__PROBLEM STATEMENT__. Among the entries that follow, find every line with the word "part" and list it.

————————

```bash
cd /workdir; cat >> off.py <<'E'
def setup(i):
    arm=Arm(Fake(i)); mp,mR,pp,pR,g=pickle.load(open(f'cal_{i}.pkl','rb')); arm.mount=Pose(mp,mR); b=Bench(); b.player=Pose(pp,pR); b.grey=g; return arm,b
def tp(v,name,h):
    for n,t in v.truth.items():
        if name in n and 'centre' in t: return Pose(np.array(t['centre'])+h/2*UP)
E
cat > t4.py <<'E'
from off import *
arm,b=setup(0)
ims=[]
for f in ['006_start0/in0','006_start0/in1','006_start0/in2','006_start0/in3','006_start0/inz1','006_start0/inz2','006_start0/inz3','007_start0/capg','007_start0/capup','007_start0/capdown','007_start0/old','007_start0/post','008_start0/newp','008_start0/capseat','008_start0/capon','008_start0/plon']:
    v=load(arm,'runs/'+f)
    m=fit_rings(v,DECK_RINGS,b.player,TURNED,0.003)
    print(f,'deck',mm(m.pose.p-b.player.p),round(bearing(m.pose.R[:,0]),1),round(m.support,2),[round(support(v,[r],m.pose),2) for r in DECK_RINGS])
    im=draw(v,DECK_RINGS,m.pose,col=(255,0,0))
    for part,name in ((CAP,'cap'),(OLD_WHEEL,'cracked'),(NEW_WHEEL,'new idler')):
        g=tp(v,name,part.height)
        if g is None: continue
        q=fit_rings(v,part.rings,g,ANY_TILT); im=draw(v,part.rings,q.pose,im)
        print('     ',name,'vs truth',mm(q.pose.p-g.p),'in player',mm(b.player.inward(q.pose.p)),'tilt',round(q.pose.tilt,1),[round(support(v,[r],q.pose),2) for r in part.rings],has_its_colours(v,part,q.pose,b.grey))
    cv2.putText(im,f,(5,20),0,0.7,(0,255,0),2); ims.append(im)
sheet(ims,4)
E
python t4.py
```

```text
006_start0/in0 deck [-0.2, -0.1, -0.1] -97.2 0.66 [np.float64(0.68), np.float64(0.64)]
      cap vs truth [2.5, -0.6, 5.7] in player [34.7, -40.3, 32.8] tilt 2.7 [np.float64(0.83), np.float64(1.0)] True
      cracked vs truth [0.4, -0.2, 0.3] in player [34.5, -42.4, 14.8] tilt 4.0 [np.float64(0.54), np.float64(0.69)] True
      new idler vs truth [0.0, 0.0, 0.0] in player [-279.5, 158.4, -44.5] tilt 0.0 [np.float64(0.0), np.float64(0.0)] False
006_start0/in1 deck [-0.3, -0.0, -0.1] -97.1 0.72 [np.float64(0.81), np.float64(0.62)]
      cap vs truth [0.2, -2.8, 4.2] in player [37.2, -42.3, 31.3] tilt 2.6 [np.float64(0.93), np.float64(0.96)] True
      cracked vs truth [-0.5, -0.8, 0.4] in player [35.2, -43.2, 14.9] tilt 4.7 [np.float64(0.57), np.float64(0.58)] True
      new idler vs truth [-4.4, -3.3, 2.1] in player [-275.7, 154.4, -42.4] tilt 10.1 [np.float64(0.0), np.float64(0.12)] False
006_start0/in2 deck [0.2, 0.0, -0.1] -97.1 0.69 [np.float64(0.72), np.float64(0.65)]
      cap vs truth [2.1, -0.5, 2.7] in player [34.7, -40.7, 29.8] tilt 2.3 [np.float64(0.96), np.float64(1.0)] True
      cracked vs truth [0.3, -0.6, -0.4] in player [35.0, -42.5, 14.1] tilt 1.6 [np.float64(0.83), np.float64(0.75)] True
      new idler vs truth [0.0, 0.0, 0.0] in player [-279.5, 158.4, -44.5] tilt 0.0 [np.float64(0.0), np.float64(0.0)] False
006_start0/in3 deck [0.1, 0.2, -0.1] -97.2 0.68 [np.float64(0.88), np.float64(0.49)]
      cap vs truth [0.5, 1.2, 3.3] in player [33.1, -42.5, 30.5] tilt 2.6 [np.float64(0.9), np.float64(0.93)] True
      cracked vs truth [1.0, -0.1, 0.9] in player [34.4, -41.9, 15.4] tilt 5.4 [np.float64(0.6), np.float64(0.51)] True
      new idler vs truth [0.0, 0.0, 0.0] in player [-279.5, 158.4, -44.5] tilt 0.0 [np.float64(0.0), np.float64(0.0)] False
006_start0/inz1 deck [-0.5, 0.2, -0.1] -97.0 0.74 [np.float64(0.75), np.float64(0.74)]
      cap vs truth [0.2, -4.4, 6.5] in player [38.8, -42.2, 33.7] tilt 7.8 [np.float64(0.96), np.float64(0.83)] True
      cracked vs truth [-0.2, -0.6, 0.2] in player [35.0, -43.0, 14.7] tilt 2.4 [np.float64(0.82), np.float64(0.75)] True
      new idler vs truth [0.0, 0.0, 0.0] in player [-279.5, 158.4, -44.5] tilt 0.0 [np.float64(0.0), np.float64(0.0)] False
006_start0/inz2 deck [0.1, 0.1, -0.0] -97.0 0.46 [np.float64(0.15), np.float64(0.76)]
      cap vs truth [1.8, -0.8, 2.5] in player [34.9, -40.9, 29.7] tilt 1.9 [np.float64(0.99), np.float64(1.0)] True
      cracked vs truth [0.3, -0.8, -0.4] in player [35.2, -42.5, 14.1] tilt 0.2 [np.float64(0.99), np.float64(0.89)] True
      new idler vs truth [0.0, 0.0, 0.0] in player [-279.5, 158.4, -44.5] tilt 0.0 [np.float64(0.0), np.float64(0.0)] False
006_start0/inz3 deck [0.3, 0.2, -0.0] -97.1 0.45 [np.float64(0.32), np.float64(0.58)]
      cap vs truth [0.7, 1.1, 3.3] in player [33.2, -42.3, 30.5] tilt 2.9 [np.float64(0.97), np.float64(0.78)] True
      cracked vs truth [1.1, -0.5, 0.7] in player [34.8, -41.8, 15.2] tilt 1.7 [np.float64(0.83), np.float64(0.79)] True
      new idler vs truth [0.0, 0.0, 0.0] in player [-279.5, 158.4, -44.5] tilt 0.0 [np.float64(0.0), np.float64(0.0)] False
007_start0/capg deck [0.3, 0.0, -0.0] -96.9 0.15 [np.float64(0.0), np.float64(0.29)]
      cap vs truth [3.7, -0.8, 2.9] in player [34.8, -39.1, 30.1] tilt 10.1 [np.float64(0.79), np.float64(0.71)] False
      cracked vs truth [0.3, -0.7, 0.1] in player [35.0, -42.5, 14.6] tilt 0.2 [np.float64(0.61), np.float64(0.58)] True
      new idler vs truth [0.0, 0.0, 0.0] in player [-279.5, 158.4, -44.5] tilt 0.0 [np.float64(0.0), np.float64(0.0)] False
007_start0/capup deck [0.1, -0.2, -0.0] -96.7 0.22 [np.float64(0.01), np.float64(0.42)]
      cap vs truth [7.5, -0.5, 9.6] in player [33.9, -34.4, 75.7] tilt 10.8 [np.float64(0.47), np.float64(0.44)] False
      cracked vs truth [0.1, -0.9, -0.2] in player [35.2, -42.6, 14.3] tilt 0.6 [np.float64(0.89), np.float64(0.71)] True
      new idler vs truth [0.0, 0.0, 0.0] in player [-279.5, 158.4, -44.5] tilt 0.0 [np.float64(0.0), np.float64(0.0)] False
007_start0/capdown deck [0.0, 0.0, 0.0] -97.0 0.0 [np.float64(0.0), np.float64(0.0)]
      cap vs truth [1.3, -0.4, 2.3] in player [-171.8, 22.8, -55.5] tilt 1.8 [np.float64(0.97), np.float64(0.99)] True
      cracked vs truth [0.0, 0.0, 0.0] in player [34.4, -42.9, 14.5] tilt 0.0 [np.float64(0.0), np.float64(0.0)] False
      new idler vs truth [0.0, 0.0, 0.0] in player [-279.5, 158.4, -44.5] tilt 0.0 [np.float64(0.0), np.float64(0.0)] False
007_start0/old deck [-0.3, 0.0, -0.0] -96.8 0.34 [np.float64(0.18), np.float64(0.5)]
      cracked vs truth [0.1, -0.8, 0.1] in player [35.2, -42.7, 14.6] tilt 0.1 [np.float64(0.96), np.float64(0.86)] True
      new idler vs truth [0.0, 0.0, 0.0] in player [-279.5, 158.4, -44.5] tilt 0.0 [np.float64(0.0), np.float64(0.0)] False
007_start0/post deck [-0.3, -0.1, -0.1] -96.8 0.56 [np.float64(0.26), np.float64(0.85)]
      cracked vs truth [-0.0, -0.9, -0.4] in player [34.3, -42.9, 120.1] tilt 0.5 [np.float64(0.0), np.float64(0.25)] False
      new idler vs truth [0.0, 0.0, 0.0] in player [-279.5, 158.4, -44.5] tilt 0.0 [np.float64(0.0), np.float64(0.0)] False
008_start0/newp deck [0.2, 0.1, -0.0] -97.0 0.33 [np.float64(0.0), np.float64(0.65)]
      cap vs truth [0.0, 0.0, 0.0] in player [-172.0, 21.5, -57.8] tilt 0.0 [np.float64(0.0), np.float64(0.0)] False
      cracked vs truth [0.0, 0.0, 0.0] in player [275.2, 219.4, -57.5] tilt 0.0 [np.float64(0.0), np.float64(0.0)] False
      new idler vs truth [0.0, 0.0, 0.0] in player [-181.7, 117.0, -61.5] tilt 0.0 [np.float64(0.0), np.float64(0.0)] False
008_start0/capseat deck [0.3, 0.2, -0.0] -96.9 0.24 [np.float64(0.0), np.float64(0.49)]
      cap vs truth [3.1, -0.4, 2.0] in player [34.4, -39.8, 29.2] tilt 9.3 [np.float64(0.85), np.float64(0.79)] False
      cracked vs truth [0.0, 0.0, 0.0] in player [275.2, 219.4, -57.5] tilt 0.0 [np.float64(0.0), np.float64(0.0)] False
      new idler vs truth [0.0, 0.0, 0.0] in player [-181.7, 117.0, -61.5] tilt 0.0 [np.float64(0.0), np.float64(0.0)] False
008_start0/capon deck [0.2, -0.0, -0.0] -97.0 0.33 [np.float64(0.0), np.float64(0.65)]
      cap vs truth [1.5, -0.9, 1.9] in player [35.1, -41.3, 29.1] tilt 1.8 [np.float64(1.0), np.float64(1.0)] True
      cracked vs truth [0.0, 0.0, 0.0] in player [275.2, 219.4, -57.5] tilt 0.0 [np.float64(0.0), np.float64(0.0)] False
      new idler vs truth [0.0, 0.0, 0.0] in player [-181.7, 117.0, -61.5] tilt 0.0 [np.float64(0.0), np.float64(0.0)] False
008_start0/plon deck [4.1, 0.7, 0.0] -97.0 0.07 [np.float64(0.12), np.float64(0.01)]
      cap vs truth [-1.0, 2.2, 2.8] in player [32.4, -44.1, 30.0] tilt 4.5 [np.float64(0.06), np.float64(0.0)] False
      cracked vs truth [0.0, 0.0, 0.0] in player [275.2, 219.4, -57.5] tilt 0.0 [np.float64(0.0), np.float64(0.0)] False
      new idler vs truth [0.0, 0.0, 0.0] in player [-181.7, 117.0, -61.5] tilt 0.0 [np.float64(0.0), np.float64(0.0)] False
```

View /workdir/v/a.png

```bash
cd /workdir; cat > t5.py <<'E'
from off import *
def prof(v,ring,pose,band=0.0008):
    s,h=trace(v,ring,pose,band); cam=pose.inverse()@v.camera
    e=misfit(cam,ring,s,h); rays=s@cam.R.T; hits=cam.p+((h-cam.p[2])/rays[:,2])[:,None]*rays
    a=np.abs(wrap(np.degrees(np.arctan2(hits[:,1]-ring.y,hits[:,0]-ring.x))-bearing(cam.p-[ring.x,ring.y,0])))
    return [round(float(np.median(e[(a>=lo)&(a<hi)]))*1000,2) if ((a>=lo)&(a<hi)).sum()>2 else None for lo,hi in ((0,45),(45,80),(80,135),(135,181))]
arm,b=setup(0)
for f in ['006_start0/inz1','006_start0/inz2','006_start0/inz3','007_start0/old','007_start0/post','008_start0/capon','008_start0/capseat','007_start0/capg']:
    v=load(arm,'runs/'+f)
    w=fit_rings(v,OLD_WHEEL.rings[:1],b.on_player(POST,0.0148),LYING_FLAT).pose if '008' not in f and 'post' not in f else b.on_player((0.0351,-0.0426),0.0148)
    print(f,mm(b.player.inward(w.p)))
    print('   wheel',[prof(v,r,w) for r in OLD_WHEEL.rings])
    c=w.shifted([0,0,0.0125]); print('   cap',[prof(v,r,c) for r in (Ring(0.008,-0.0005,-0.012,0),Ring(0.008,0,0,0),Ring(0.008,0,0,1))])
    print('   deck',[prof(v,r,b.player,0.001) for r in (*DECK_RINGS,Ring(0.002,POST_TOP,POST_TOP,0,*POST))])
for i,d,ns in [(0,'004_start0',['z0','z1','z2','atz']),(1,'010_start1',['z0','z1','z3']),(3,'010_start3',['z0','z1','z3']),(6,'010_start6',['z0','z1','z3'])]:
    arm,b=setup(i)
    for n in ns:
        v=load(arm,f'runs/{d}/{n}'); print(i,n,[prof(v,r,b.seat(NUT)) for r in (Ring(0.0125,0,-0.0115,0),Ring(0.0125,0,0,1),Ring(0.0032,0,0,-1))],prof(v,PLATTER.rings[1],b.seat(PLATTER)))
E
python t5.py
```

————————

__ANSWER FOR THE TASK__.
    for part,name in ((CAP,'cap'),(OLD_WHEEL,'cracked'),(NEW_WHEEL,'new idler')):
        g=tp(v,name,part.height)
        q=fit_rings(v,part.rings,g,ANY_TILT); im=draw(v,part.rings,q.pose,im)
        print('     ',name,'vs truth',mm(q.pose.p-g.p),'in player',mm(b.player.inward(q.pose.p)),'tilt',round(q.pose.tilt,1),[round(support(v,[r],q.pose),2) for r in part.rings],has_its_colours(v,part,q.pose,b.grey))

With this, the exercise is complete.